Nos transportes metropolitanos, a situação é inquietante. Não é concebível que se continue a perpetuar a omissão do governo federal não somente na formulação de políticas públicas como também no aporte de recursos. É uma grande hipocrisia colocar nas mãos das autoridades locais a responsabilidade pela modernização e pela ampliação dos sistemas de trens e metrôs nas regiões metropolitanas. São problemas de grande complexidade, que envolvem uma política industrial relacionada com cadeias produtivas complexas para o material rodante e equipamentos, além de interfaces com políticas energéticas e ambientais, de âmbito federal. Apenas como exemplo, no caos gerado pela crise energética, o suprimento de eletricidade para trens e metrôs não mereceu tratamento condizente com a sua importância social. Do ponto de vista institucional e de mecanismos de financiamento regredimos para era anterior aos anos 70.
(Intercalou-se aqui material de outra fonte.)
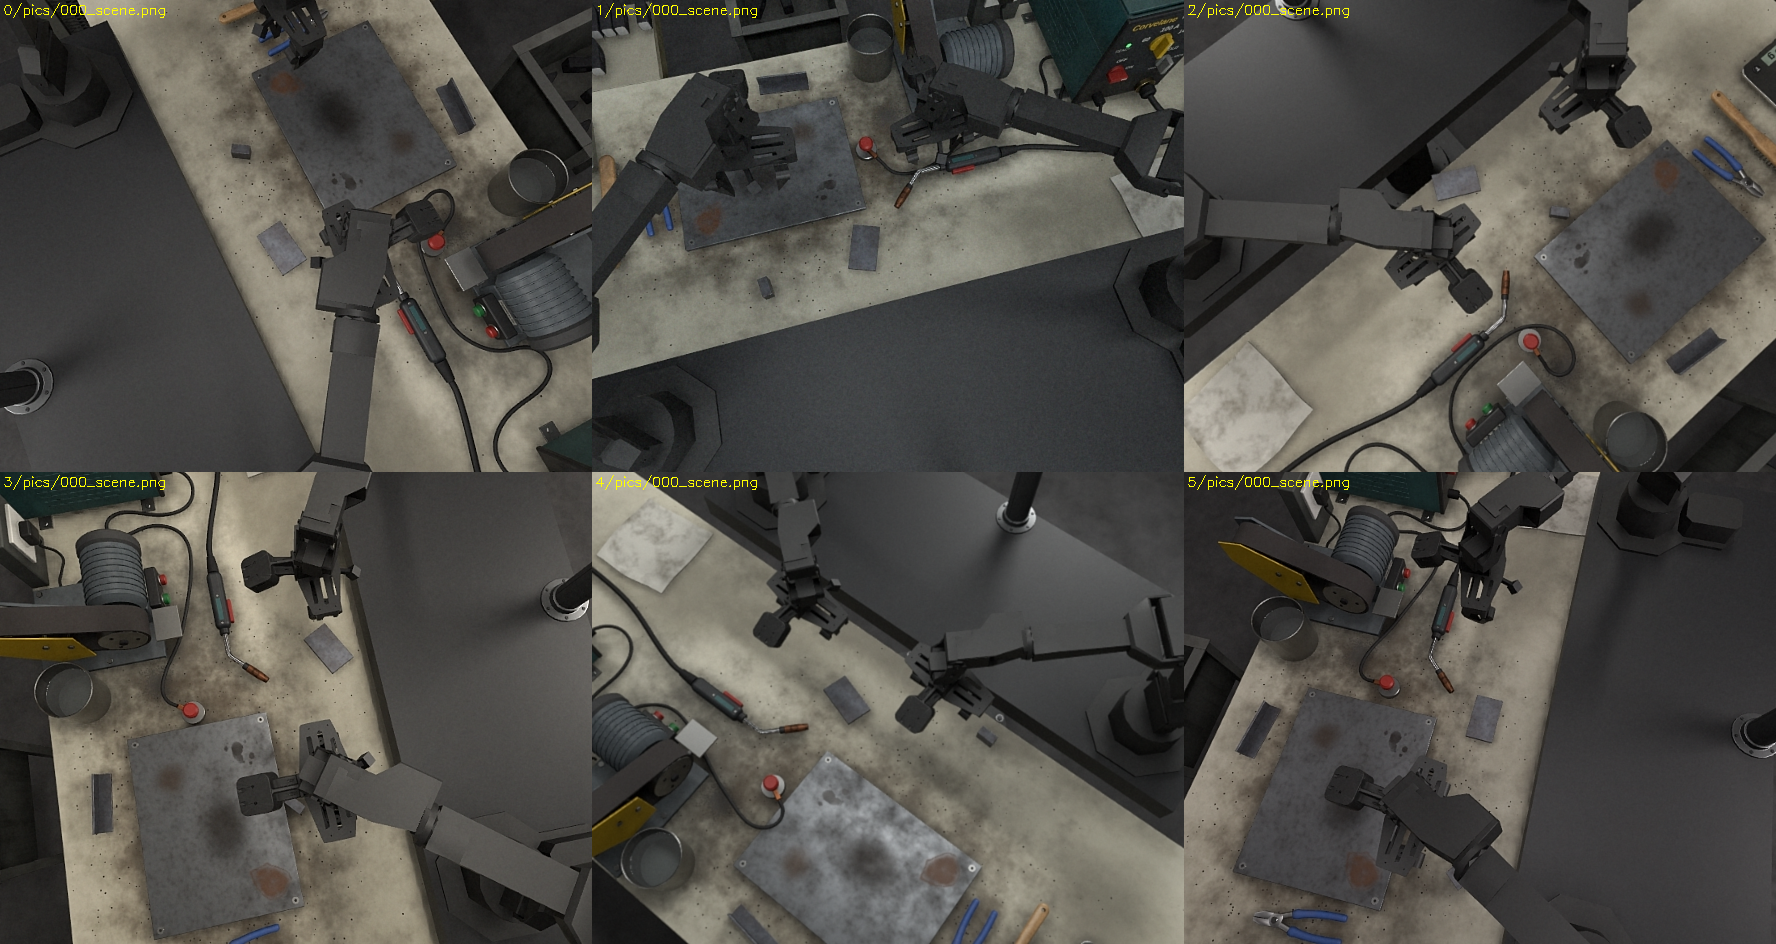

Infra-estruturas de transporte demandam estratégias, políticas, planos e recursos que obrigam a administração pública trabalhar com uma visão de longo prazo. Claro que para a alocação de recursos escassos as concessões são bem-vindas, mas devem ser vistas como instrumentos de políticas públicas mais amplas, e não como um fim em si mesmas. Grande parte das infra-estruturas continuará a depender, para a sua preservação e ampliação, de recursos públicos a fundo perdido. O importante, portanto, é que o novo governo comece a pensar seriamente em reestruturar as bases institucionais e organizacionais, além de criar mecanismos de financiamento estáveis no longo prazo. Titubeios iniciais são naturais em inícios de governo. Mas é preciso ver as coisas com clareza: "tapa buracos" em estradas é tão somente uma ação emergencial, não política de transportes e, muito menos, política social.
Hoje o objetivo social maior é o da chamada segurança alimentar e o econômico o de aumentar a competitividade das exportações. Portanto o papel dos transportes é baixar custos e viabilizar logísticas mais condizentes com esses objetivos. Se quisermos pensar seriamente em crescimento e termos alguma perspectiva de futuro, não poderemos deixar de fortalecer as nossas infra-estruturas de transporte. Sendo indutoras do desenvolvimento e da organização territorial, torna-se premente a necessidade de planos e programas governamentais abrangentes, integrados e de natureza estratégica, para atender o presente e balizar as expansões futuras. Infelizmente, tomando de empréstimo frase do sábio barão de Itararé, "tudo seria fácil se não fossem as dificuldades".


Josef Barat, 63, economista, é membro do Conselho de Economia, Sociologia e Política da Federação do Comércio do Estado de São Paulo. Foi secretário de Transportes do Estado do Rio (governo Faria Lima e Moreira Franco) e presidente da Empresa Metropolitana de Transportes do Estado de São Paulo (1979-80).